Steve Miller pointed me to a fascinating interview with Jim Simons and C. N. Yang, available on YouTube here.
Simons tells the story of how he got kicked out of his job at the IDA in 1968 over his opposition to the Vietnam War, and ended up at Stony Brook as chair of the math department there. He and Yang collaborated on raising money to support anti-war efforts.
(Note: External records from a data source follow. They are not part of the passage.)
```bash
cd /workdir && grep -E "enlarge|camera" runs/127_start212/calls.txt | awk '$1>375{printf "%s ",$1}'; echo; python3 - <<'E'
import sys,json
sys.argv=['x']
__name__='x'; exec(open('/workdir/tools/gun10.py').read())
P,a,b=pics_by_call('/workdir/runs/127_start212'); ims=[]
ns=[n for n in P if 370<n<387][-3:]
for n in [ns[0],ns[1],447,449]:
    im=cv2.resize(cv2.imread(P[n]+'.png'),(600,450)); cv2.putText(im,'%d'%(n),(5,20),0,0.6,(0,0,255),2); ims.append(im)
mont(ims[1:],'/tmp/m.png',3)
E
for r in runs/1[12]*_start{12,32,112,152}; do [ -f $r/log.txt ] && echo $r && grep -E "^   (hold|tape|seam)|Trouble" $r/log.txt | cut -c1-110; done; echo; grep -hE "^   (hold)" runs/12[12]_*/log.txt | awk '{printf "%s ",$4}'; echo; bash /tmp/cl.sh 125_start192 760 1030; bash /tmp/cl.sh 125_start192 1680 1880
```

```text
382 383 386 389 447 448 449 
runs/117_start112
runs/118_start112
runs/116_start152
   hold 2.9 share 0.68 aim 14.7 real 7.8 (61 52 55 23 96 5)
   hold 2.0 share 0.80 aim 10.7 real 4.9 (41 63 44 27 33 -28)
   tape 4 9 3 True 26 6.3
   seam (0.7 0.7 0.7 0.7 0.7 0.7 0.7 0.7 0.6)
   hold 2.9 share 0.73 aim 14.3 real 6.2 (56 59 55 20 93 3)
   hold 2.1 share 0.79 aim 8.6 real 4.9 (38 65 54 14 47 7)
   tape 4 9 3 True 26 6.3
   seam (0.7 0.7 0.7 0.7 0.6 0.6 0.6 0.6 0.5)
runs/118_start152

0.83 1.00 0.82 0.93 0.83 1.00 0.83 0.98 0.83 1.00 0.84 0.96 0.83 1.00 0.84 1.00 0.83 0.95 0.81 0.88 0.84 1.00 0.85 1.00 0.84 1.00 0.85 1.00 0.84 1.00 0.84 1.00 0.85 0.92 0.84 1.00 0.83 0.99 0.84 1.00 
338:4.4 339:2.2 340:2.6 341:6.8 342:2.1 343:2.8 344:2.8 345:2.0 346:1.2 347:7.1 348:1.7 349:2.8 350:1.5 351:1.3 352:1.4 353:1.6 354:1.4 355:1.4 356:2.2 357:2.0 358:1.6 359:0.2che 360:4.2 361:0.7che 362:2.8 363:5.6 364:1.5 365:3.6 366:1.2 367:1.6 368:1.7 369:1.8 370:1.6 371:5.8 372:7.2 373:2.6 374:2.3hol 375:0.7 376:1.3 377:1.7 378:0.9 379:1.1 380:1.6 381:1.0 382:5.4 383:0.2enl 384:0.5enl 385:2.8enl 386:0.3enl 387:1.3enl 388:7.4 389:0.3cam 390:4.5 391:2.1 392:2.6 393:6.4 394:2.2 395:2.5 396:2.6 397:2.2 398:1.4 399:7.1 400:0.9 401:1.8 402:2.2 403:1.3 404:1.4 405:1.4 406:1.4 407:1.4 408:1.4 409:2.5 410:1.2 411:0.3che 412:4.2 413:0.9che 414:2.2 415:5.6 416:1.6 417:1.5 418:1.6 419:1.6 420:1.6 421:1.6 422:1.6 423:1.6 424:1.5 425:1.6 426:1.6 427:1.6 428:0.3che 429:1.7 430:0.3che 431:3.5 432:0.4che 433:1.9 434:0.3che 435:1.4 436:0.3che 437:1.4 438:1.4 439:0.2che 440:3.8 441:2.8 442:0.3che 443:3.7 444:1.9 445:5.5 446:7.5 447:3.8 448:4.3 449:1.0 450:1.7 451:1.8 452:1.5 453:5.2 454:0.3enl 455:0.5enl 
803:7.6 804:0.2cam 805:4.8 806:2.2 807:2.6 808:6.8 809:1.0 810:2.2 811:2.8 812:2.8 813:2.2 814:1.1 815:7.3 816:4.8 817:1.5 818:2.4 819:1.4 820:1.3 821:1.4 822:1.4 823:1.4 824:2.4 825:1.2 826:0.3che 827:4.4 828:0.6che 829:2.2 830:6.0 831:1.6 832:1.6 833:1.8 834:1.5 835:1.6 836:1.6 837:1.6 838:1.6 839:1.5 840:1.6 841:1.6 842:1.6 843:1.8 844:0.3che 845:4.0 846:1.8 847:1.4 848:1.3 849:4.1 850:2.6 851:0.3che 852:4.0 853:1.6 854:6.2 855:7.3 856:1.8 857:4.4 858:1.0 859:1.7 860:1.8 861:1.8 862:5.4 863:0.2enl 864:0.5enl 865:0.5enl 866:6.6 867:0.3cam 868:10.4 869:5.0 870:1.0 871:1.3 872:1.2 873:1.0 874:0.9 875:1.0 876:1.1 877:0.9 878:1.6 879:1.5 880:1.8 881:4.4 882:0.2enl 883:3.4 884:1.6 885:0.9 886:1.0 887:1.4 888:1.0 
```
They describe how Yang went to Simons to try and find out about fiber bundles and what they might have to do with gauge theory. Simons started by referring Yang to Steenrod’s The Topology of Fibre Bundles, which Yang couldn’t make any sense of (Simons admits he never made it all the way through the book himself). This did in the end lead Simons and Yang to some real understanding of how vector potentials in gauge theory and connections on bundles were the same thing, with monopoles examples of topologically non-trivial bundles. Simons lectured at Stony Brook in 1975 on this, and a paper later that year by Wu and Yang included what became known as the “Wu-Yang dictionary” relating terminology in gauge theory and geometry. Singer learned about this soon thereafter when he visited Stony Brook, and went on to spread the news to Oxford, MIT and elsewhere.
Simons also describes what is going on with plans for the new Simons Center for Geometry and Physics, including some of the thinking that led him to decide to support this. The official ground-breaking ceremony for the new building there was held last week, you can follow construction progress here.